La última primavera
Vuelve la vista atrás, una vez más, intentado retener cada rincón, cada sonido, cada aroma, cada recuerdo, cada cara, cada abrazo, cada mirada. Sabe que será la última vez y no puede más que contener las lágrimas porque aunque las fuerzas ya escasean, siente por un momento ese resurgir vital del que quiere pero sabe que no puede.
Este será su último curso, sus últimos veinte alumnos, difíciles de olvidar, aunque con nostalgia siga recordando los inolvidables primeros, sus caras y sus apellidos, los primeros veinte del millar que han pasado por su vida laboral. Tres generaciones ha conocido, y a dos les ha dedicado la vida para que pudieran elegir vivir todas sus vidas, madre y padre de mil padres y madres. Se va con el orgullo no sólo de dejar médicos sin saber medicina, científicos sin ser científica, artistas, especialistas, técnicos, trabajadores, obreros. Se va con el orgullo de haber dado las herramientas para ser lo que quisieran ser, para desarrollar todo su potencial, para ser mejor personas, padres, madres, hijos e hijas, para ser mejor sociedad, para ser futuro.
Sabe que es su última primavera, su último trimestre, su última reforma educativa, su último boletín de notas, por eso vuelve la vista atrás mientras el pulso tiembla, la garganta aprieta, y desborda una lágrima antes de firmar y enviar la rúbrica de su último final de curso.
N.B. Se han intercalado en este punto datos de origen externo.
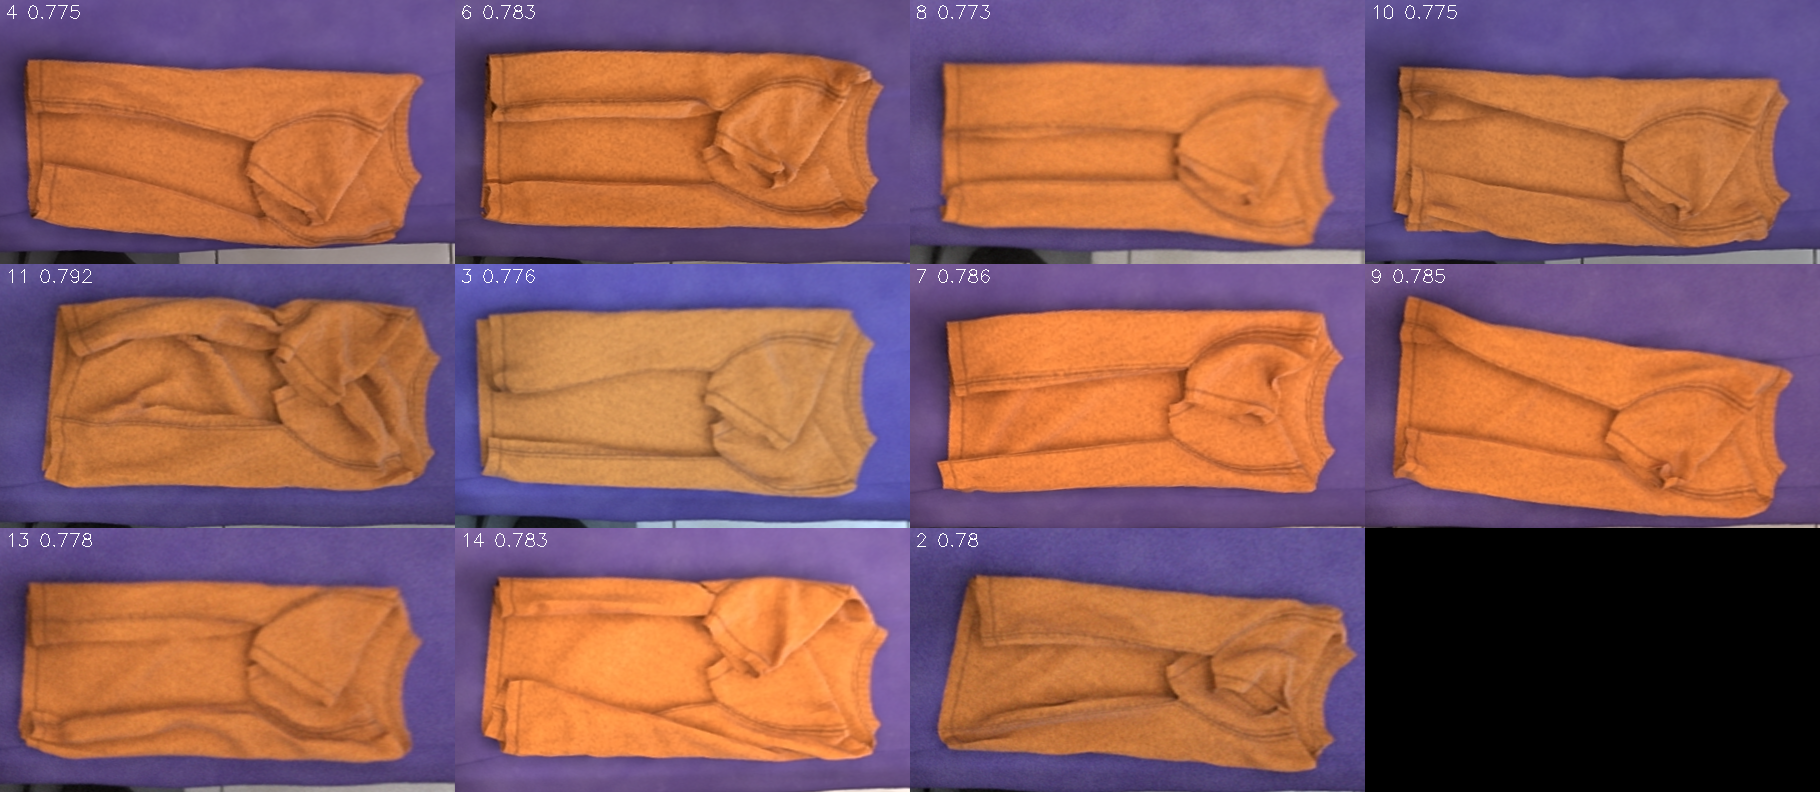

Aunque William Wordsworth, en su obra “Oda a la inmortalidad” decía en un poema «Aunque ya nada pueda devolvernos la hora del esplendor en la hierba, de la gloria en las flores, no debemos afligirnos, porque la belleza subsiste en el recuerdo«, en este caso, aunque la belleza persista no sólo en su propio recuerdo, en el de un millar, Doña Carmen, aunque pudiera ser Hipólito, Fernando o Francisca, cualquiera de nuestros docentes, como todos la llaman, docente de nuestra escuela rural, no tendrá necesidad de recuperar las horas del esplendor en la hierba ni de la gloria en las flores, porque su gloria estará presente allá donde vaya, cuando compre el pan en la panadería de su barrio, cuando asista al ambulatorio, a renovar el carnet de conducir, en el taller, en el juzgado o simplemente paseando por sus calles.
Su única aflicción será pasar por su colegio y ver sus rincones, escuchar la algarabía de los recreos, recuperar aromas y recuerdos, compañeros de trabajo, alegrías y tristezas, pero para Doña Carmen, o para cualquiera de nuestros docentes, puede, que como tal, sea su última primavera pero ya han alcanzado lo que pocos alcanzan y a la que Wordsworth dedicaba su Oda, la inmortalidad.